Geopolitically, this is very concerning. A mandate to smash the system has been awarded to Trump. Add that with Xi's ascention to the level of Zhiang, Putin, Japan's increased militarism....you end up not wanting to live in the South China Sea and wondering if we have ordered enough submarines. Then we learn that Donald's advisers have told Turnbull that the Navy will be strengthened in the Pacific. Trump has suggested that Japan and Korea carry more of the weight for their own defence, even pointing to the possibility that they develop their own nuclear deterence. Madness.

Anyway, there will be a gap between the election rhetoric and outcomes. Obama's legacy will be unwound to some degree.

I am waiting to see who he appoints to his Executive. In here will be strong clues as to whether he is a total nutcase, or just acting like one. An election process is presumably less complicated than running the world's largest economy in a complex world. He had three campaign managers. He has had to fire his first choice for the Transition team. He has appointed his kids and son-in-law to key executive positions in this Team. I suppose JFK did appoint his brother to a key position...he learned from the Bay of Pigs.

The Pig has arrived in Washington. Let's see if it can fly.
 
I am waiting to see who he appoints to his Executive. In here will be strong clues as to whether he is a total nutcase, or just acting like one. An election process is presumably less complicated than running the world's largest economy in a complex world. He had three campaign managers. He has had to fire his first choice for the Transition team. He has appointed his kids and son-in-law to key executive positions in this Team. I suppose JFK did appoint his brother to a key position...he learned from the Bay of Pigs.

The Pig has arrived in Washington. Let's see if it can fly.

I think this article was quite interesting.

http://www.independent.co.uk/news/w...guage-president-president-elect-a7412186.html

My read is that he has learned something he didn't know before. It's a tentative hand position," Ms Wood said. “Trump holds his own hands as he begins speaking which is an indication he needs to comfort himself.”

I can imagine Trump kind of regretting what he's got himself into.

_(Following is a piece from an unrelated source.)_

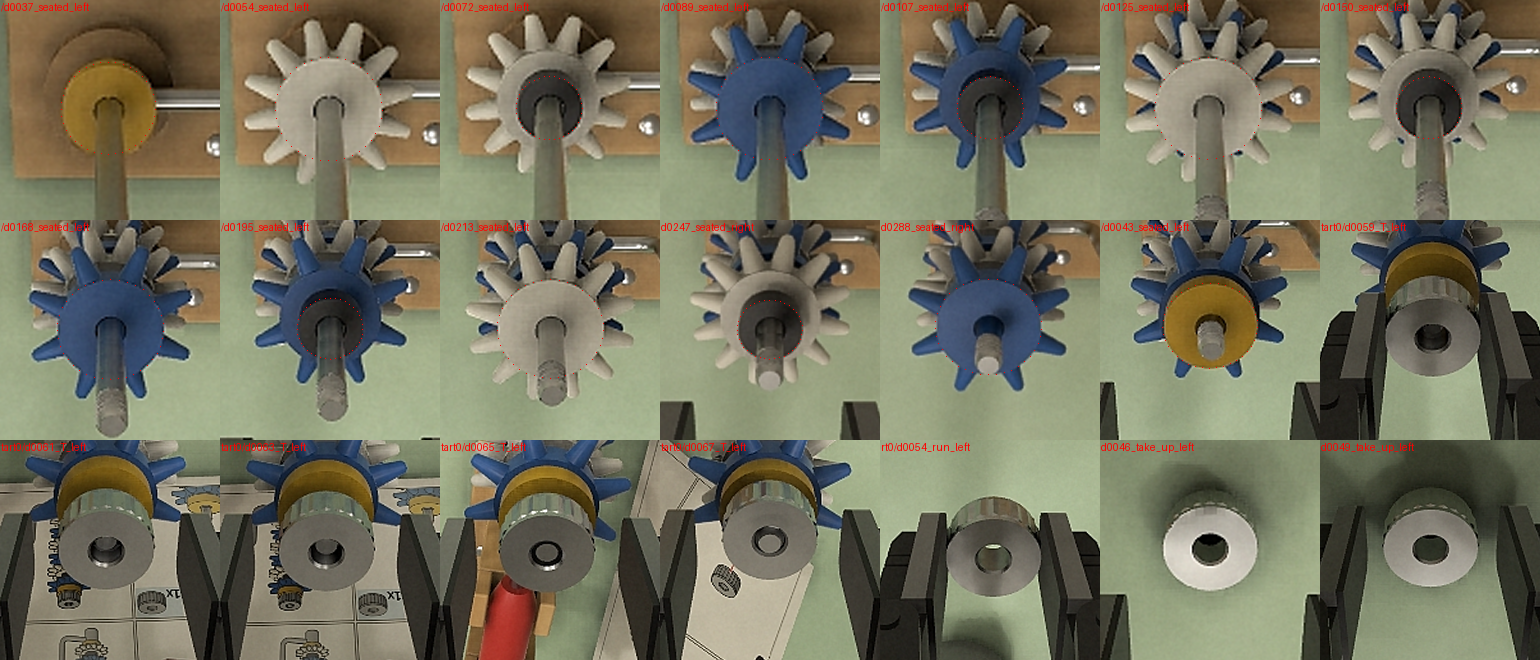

It's one thing to run a campaign, send a few crazy tweets and watch the reactions. It's also easy to insult certain groups of people without actually having to face them and bear the consequence. He could have been a happy-go-lucky idiot billionaire... but now he's definitely lost a lot of that carefree-ness.

Get ready for a period when a random tweet from Trump could put specific markets in a tailspin... yes all traders should follow Trump if they aren't already.